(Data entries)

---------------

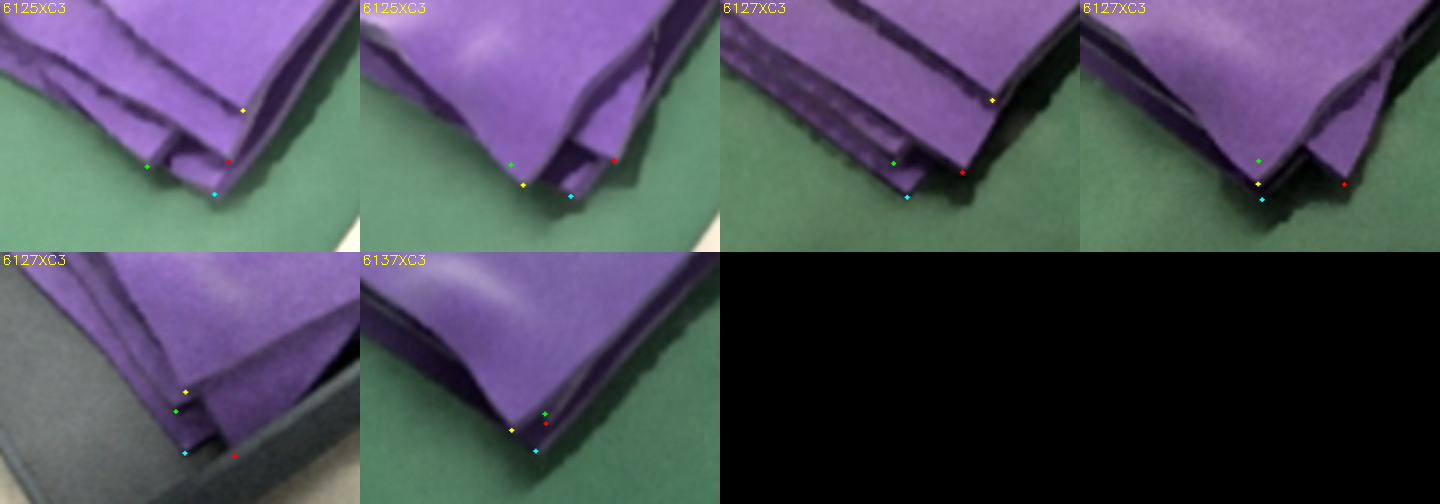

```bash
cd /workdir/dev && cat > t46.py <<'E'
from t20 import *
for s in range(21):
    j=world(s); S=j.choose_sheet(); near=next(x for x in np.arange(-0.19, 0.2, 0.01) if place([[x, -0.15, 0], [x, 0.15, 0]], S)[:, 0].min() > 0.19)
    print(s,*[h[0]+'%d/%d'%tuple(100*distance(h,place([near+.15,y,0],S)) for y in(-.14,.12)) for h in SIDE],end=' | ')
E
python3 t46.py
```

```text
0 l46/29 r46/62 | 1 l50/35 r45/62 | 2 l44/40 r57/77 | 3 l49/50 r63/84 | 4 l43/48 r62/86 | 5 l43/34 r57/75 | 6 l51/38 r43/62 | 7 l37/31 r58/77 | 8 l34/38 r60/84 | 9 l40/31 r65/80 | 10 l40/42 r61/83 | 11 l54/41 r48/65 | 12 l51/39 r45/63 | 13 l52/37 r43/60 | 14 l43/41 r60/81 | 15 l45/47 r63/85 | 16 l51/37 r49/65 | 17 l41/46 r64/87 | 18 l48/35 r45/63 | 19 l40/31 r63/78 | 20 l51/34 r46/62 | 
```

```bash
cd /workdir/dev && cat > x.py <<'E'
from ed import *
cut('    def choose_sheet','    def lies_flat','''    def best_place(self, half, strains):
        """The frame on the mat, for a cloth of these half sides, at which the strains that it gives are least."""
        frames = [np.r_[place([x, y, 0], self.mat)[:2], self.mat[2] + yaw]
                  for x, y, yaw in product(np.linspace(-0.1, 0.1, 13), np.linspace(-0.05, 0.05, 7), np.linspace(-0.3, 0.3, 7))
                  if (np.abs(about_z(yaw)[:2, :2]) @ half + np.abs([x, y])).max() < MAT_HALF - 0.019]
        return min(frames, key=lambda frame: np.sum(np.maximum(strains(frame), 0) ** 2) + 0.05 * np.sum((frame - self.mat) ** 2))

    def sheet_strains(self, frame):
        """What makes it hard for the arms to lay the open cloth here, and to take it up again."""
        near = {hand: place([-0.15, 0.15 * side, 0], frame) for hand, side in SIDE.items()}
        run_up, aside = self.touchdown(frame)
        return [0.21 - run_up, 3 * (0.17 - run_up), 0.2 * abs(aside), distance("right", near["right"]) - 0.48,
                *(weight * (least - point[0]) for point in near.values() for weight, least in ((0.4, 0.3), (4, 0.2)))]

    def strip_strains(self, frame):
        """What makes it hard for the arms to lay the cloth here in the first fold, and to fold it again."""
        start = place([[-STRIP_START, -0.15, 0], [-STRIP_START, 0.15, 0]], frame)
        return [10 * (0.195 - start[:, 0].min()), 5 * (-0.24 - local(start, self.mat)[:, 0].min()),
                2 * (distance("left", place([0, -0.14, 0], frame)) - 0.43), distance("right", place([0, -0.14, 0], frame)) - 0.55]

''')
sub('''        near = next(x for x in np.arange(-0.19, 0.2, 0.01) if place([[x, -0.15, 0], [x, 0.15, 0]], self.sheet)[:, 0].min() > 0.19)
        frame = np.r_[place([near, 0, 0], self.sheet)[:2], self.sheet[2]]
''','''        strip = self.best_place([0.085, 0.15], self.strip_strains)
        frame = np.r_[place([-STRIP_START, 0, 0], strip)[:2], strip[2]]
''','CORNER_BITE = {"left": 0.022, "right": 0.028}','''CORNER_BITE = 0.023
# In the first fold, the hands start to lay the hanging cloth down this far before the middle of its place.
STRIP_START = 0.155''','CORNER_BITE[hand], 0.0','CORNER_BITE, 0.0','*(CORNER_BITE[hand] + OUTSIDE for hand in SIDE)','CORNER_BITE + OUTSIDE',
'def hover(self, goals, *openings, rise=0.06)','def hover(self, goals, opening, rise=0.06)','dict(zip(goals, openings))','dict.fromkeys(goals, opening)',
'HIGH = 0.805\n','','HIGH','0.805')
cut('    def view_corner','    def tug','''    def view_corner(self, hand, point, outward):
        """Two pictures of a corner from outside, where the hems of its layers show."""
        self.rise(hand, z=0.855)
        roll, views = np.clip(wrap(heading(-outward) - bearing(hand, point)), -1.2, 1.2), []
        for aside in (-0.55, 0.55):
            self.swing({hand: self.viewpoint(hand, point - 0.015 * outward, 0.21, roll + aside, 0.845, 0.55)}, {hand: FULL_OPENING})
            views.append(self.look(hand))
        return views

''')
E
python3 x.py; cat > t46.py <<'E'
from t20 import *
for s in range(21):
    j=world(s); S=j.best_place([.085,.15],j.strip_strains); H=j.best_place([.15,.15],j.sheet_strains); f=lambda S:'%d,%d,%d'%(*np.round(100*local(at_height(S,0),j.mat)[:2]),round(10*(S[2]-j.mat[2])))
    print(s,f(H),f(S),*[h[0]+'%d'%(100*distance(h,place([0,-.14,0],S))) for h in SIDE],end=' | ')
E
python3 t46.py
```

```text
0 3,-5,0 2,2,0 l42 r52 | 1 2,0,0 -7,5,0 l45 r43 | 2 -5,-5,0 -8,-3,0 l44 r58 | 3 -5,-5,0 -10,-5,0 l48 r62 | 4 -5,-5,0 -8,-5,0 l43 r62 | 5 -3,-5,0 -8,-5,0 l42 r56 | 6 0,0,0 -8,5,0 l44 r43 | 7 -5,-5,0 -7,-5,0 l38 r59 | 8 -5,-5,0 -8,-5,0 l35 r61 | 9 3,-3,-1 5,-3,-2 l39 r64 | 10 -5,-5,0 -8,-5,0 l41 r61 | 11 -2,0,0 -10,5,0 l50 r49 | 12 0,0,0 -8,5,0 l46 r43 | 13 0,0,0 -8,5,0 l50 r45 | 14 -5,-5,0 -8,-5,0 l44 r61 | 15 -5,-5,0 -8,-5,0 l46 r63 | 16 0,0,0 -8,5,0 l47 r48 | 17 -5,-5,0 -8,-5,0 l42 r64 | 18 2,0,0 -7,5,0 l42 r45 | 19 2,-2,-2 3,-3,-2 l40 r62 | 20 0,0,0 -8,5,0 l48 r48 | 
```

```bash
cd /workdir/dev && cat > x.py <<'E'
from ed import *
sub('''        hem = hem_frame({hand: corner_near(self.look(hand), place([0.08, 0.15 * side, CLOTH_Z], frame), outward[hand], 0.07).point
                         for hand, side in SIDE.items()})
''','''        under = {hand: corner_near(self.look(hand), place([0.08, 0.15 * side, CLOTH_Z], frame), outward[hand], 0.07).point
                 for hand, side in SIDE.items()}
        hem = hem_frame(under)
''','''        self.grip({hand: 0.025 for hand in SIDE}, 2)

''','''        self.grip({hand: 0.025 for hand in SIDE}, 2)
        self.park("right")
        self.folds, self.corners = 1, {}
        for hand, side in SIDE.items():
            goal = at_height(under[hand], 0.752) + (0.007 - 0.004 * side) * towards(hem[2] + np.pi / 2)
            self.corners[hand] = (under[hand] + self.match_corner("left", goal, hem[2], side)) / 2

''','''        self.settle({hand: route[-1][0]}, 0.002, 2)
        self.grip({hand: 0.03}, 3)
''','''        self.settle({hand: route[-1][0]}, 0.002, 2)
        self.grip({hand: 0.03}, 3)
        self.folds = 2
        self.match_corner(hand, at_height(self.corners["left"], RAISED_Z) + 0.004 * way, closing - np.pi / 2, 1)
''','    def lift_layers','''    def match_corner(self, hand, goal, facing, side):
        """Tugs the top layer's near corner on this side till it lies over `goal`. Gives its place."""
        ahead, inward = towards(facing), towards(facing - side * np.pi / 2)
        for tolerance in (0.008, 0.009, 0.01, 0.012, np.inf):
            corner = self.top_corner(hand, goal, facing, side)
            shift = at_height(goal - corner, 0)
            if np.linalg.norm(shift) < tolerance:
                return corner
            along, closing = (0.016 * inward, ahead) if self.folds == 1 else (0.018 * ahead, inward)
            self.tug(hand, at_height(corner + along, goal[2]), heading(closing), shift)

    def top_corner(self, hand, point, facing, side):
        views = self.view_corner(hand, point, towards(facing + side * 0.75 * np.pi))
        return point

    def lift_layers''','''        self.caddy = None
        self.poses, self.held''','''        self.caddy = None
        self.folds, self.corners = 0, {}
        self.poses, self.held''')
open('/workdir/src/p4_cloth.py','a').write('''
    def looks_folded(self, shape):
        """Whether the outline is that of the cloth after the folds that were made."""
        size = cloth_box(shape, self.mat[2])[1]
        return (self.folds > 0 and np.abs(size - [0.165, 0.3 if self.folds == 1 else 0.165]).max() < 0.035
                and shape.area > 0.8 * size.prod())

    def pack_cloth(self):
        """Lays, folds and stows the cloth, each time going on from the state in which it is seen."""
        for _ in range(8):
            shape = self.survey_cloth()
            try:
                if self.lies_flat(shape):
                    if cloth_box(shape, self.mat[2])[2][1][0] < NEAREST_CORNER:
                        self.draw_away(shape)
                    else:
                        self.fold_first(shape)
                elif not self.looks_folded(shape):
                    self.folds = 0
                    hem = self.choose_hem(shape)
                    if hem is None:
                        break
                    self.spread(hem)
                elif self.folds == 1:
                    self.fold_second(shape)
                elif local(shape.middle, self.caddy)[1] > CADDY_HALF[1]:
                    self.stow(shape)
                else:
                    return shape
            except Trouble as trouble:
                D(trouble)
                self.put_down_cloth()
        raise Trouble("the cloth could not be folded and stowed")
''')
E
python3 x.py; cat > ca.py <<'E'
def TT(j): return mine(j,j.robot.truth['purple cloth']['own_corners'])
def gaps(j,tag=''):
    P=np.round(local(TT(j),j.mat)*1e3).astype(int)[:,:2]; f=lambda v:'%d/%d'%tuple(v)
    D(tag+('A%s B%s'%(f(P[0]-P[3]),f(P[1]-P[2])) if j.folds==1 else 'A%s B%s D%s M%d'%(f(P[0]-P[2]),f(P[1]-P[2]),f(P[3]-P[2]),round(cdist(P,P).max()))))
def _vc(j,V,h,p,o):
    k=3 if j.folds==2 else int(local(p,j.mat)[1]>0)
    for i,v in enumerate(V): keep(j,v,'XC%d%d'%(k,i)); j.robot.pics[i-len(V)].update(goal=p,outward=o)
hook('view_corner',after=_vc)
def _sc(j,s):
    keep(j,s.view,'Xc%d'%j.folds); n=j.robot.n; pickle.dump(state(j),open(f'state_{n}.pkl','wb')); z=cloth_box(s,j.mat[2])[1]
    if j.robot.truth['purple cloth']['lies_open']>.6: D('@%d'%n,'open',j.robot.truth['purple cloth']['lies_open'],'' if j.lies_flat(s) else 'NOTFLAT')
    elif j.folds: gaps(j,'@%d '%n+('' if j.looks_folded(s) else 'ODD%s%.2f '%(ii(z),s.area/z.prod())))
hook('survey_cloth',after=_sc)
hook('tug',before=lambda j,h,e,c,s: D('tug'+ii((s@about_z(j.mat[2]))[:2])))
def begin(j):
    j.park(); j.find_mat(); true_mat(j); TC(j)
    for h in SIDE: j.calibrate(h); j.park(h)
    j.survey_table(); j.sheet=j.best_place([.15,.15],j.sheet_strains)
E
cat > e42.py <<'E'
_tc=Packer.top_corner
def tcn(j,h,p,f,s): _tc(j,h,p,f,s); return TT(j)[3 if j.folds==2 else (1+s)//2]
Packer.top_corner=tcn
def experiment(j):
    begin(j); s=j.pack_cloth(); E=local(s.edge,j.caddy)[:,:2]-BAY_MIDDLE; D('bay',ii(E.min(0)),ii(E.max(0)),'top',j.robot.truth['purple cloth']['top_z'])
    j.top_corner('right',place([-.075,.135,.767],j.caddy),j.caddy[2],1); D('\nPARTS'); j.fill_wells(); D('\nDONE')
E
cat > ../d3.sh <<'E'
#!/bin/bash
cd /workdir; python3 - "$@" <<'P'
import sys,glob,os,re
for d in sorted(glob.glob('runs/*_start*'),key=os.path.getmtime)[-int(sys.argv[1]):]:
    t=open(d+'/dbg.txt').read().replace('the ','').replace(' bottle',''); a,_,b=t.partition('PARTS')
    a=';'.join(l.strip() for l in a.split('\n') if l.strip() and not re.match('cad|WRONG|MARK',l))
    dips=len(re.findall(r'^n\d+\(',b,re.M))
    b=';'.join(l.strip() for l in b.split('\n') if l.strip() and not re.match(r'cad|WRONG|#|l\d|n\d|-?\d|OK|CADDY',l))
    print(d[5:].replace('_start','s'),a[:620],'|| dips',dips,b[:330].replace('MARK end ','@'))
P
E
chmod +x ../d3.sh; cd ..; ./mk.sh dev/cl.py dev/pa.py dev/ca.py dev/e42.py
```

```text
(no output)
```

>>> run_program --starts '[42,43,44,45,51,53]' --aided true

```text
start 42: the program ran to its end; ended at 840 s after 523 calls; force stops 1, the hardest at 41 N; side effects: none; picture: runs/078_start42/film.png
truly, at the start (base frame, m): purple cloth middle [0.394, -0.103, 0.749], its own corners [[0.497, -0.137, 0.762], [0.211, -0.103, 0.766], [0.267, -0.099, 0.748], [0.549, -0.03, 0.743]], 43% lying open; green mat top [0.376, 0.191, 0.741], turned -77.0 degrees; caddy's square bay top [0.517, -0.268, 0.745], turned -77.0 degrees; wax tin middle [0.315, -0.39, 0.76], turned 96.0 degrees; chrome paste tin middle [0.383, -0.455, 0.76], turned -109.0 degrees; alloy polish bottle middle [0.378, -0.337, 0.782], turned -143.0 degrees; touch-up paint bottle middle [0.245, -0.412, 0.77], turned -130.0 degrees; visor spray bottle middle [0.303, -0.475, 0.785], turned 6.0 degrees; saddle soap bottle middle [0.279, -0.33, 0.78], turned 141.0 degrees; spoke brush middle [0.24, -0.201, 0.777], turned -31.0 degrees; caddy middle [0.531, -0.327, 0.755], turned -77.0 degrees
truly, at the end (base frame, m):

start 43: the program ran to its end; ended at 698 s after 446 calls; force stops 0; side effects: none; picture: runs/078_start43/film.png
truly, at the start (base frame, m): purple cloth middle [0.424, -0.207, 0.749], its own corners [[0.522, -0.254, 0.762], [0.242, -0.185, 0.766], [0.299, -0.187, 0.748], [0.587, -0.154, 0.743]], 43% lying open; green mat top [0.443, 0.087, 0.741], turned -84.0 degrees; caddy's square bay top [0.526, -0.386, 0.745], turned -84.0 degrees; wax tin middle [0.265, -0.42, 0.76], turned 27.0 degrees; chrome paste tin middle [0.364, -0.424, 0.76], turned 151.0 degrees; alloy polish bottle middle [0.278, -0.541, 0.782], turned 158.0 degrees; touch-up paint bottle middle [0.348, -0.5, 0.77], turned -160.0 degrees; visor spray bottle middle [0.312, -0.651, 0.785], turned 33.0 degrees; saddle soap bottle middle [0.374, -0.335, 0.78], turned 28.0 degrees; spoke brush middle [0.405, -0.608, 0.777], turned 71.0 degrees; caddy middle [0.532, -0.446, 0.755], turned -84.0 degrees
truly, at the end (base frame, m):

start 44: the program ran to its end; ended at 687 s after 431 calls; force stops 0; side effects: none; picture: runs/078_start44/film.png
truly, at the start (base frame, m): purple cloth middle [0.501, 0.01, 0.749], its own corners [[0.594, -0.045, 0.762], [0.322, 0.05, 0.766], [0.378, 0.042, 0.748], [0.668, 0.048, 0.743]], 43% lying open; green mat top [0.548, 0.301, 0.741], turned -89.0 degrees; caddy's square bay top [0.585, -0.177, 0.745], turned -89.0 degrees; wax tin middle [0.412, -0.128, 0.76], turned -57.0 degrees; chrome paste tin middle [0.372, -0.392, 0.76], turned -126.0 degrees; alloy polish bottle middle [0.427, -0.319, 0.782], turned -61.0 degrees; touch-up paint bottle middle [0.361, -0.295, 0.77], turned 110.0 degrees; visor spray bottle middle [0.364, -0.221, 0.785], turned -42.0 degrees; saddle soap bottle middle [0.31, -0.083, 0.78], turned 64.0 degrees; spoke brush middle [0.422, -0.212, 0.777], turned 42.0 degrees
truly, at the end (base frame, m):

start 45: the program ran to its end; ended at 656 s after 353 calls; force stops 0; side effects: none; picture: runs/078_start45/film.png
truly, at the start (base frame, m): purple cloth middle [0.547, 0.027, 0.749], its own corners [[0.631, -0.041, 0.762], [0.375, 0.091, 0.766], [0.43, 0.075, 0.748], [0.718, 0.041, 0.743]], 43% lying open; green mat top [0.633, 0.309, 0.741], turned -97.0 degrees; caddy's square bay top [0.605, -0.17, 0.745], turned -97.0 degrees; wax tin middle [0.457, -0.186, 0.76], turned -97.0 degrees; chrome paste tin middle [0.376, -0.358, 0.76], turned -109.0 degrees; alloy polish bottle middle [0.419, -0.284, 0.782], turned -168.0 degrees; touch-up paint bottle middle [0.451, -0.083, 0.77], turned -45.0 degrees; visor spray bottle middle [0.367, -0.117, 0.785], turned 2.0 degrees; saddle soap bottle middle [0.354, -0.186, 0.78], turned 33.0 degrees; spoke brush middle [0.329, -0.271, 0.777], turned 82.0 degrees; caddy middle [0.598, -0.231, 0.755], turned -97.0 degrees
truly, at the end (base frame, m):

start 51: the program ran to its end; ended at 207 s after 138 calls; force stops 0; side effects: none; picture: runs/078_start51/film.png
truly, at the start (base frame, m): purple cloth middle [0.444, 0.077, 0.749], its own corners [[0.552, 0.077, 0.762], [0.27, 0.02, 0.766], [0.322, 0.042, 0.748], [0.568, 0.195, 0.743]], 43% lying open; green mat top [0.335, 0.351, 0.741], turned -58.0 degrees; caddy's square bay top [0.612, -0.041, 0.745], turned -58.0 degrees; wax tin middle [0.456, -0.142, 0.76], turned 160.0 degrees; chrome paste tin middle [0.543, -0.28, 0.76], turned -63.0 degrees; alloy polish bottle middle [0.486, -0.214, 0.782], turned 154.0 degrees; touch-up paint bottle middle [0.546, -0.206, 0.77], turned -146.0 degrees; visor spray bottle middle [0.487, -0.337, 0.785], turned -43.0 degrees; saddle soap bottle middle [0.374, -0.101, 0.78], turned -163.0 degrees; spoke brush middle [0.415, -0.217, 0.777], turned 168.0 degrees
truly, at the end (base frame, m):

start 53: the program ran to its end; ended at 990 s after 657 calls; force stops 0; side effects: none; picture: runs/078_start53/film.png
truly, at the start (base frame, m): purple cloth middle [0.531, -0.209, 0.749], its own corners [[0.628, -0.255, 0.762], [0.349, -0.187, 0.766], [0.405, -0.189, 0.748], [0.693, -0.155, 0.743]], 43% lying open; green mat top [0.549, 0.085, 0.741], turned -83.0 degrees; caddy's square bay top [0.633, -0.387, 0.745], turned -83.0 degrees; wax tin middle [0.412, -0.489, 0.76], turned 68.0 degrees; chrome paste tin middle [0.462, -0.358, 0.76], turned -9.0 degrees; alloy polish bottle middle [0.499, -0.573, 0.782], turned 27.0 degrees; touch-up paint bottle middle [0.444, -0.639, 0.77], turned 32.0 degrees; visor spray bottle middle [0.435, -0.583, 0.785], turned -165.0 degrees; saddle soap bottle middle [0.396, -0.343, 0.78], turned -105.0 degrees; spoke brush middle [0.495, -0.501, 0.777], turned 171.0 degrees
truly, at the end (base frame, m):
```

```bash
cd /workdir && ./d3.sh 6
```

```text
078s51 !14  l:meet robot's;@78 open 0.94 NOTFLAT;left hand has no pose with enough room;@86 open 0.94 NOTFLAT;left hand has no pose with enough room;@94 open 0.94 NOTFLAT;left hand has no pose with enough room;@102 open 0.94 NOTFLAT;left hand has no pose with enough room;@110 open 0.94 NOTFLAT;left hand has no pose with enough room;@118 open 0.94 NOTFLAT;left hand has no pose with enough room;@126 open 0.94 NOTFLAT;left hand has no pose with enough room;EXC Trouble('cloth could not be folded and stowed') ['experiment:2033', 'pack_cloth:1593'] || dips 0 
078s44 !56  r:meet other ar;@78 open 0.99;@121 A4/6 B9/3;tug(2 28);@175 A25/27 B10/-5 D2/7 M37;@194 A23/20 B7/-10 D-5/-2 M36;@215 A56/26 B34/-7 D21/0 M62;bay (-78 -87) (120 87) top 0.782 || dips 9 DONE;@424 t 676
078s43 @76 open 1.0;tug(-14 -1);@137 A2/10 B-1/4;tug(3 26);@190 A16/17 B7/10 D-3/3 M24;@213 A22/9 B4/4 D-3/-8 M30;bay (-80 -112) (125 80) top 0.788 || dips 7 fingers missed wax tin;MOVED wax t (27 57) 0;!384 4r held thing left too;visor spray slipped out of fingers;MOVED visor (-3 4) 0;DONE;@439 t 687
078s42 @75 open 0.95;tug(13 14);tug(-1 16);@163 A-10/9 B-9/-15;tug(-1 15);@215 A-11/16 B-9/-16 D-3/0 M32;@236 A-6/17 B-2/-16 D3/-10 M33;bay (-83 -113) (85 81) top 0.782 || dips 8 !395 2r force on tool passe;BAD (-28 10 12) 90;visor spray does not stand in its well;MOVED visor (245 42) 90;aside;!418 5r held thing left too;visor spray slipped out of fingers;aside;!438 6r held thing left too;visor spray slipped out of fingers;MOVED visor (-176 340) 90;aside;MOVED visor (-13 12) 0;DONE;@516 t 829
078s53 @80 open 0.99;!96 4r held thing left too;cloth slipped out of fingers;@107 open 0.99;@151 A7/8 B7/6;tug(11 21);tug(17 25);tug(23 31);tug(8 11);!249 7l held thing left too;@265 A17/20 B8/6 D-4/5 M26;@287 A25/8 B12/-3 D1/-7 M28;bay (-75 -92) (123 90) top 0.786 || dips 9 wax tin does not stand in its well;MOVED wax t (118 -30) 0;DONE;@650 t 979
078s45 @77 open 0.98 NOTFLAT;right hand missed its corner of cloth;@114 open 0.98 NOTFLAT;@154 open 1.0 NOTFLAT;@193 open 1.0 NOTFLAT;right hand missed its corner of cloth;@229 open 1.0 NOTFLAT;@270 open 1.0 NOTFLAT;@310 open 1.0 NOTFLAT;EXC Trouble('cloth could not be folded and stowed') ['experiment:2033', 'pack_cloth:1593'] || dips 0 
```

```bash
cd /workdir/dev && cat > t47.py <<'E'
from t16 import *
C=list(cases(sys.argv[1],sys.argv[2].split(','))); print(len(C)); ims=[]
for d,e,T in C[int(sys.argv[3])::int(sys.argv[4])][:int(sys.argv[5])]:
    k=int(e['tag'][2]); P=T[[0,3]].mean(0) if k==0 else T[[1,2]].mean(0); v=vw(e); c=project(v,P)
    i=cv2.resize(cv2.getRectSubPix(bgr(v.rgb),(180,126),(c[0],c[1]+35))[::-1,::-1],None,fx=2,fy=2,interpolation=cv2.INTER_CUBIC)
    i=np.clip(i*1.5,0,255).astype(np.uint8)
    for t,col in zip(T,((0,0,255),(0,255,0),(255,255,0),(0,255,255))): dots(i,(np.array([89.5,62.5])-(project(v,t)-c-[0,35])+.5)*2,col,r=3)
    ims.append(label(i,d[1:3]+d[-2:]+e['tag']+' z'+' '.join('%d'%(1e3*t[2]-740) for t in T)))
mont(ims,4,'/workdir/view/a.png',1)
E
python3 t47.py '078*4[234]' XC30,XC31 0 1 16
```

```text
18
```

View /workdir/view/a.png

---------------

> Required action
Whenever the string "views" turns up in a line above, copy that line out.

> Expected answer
        roll, views = np.clip(wrap(heading(-outward) - bearing(hand, point)), -1.2, 1.2), []
            views.append(self.look(hand))
        return views
        views = self.view_corner(hand, point, towards(facing + side * 0.75 * np.pi))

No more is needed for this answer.